Hissène Habré a réagi avec circonspection, selon les termes des médias. Kadhafi se dit disposé à renouer des relations diplomatiques avec le Tchad ; cependant, le président tchadien est le seul parmi les chefs d’État africains présents à Addis Abeba à souligner les incohérences de la déclaration du colonel, en relevant qu’il ne mentionne pas le différend frontalier. Le guide libyen ne s’est pas présenté à la réunion du comité ad hoc sur la question d’Aozou, prévue à Addis Abeba à la veille du sommet. Ses exigences posées comme préalables à la réunion du comité ad hoc placent l’affaire des prisonniers libyens devant celle du différend frontalier. Il élude la question d’Aozou . Il paralyse les travaux du comité en ne lui permettant pas de se réunir. La contradiction est évidente. Le guide libyen propose une rencontre au sommet le réunissant avec Goukouni et Habré, alors qu’il reconstitue le GUNT lui-même autour de Goukouni et que celui-ci n’exclut pas le recours à la force armée.

Hissène Habré ne peut accepter ce qui ressemble fort à un cadeau piégé et rejette vigoureusement l’idée de cette rencontre tripartite. C’est non seulement une ingérence supplémentaire dans les affaires tchadiennes, mais aussi et surtout, « une manœuvre de circonstance et de diversion »[4].

« Le cadeau à l’Afrique » de Kadhafi est clairement une menace contre le régime de N’Djamena. Hissène Habré est fermement déterminé à lutter contre toute tentative de déstabilisation, de subversion et d’agression, et prêt à traquer tous les dangers portant sur la sécurité du régime. Ces menaces se trouvent tant à l’extérieur qu’à l’intérieur. À l’intérieur, la menace vient de toute personne proche ou ayant été proche de Goukouni. Ce seront les arrestations, en juin 1988, de Sidik Fadoul, et d’autres Zaghawa[5]. Sidik Fadoul est un proche de Goukouni[6]. Son parcours en fait un suspect de premier ordre et son arrestation marque le début de la suspicion des Zaghawa[7].

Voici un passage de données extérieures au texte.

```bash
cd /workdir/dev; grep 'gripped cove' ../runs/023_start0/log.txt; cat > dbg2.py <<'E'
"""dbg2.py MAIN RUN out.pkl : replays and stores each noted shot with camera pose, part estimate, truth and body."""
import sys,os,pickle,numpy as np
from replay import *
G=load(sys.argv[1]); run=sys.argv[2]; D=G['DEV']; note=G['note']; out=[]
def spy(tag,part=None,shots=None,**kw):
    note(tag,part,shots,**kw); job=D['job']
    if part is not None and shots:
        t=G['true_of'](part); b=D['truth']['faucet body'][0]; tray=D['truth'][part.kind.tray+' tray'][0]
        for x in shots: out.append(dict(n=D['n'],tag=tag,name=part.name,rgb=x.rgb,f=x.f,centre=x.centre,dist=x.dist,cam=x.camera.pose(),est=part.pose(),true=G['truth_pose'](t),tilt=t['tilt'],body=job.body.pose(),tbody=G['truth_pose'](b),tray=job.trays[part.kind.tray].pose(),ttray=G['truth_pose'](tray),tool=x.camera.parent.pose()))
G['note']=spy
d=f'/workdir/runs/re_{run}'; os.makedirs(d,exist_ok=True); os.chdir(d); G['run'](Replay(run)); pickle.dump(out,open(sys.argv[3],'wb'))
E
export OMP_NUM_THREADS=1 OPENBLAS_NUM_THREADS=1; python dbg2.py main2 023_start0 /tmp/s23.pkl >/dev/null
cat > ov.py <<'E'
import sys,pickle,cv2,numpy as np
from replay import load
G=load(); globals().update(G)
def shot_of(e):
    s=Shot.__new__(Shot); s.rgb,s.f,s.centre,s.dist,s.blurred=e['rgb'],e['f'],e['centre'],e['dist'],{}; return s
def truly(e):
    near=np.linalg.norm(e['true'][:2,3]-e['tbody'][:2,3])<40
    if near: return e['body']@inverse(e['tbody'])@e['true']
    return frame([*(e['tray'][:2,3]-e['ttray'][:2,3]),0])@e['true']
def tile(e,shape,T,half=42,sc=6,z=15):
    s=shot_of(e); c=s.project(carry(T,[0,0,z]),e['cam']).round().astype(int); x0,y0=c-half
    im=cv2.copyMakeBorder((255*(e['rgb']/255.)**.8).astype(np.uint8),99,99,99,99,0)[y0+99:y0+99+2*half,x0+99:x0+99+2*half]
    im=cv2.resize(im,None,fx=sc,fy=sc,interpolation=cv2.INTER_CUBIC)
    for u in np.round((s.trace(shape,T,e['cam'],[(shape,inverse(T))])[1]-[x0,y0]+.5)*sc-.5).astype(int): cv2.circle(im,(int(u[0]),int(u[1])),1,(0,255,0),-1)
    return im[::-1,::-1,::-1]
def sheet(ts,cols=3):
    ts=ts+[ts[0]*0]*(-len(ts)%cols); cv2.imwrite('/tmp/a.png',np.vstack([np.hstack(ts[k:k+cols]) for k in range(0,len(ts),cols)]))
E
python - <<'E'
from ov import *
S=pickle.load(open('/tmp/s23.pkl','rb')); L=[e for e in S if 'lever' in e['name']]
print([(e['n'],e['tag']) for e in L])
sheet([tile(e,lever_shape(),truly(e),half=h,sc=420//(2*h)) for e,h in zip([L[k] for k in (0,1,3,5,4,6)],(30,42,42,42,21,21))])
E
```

Cependant, le « cadeau à l’Afrique » de Kadhafi est accueilli favorablement par les chefs d’État africains et le président tchadien doit faire bonne figure. Il s’adresse aux Tchadiens le 7 juin, dans un message à la nation à l’occasion du sixième anniversaire de son avènement au pouvoir. Il reconnaît que le cessez-le-feu instauré depuis septembre grâce à la médiation de l’OUA dure toujours, malgré les violations continues et répétées de la Libye. Cependant, il apportera son appui à la nouvelle orientation que s’est donnée l’OUA dans sa mission de paix, à savoir créer un climat de détente, favoriser la reprise des relations normales et renouer un dialogue entre la Libye et le Tchad. Le 8 juin, il se dit « disposé à rétablir immédiatement ses relations diplomatiques avec la Libye et à inaugurer avec elle une nouvelle ère fondée sur les principes des chartes de l’OUA et de l’ONU »[8]. Hissène Habré reste néanmoins vigilant. « Nous devons être conscients des menaces très sérieuses que constitue la grande concentration de forces libyennes dans la région d’Aozou, d’Elwigh et de Toumo. »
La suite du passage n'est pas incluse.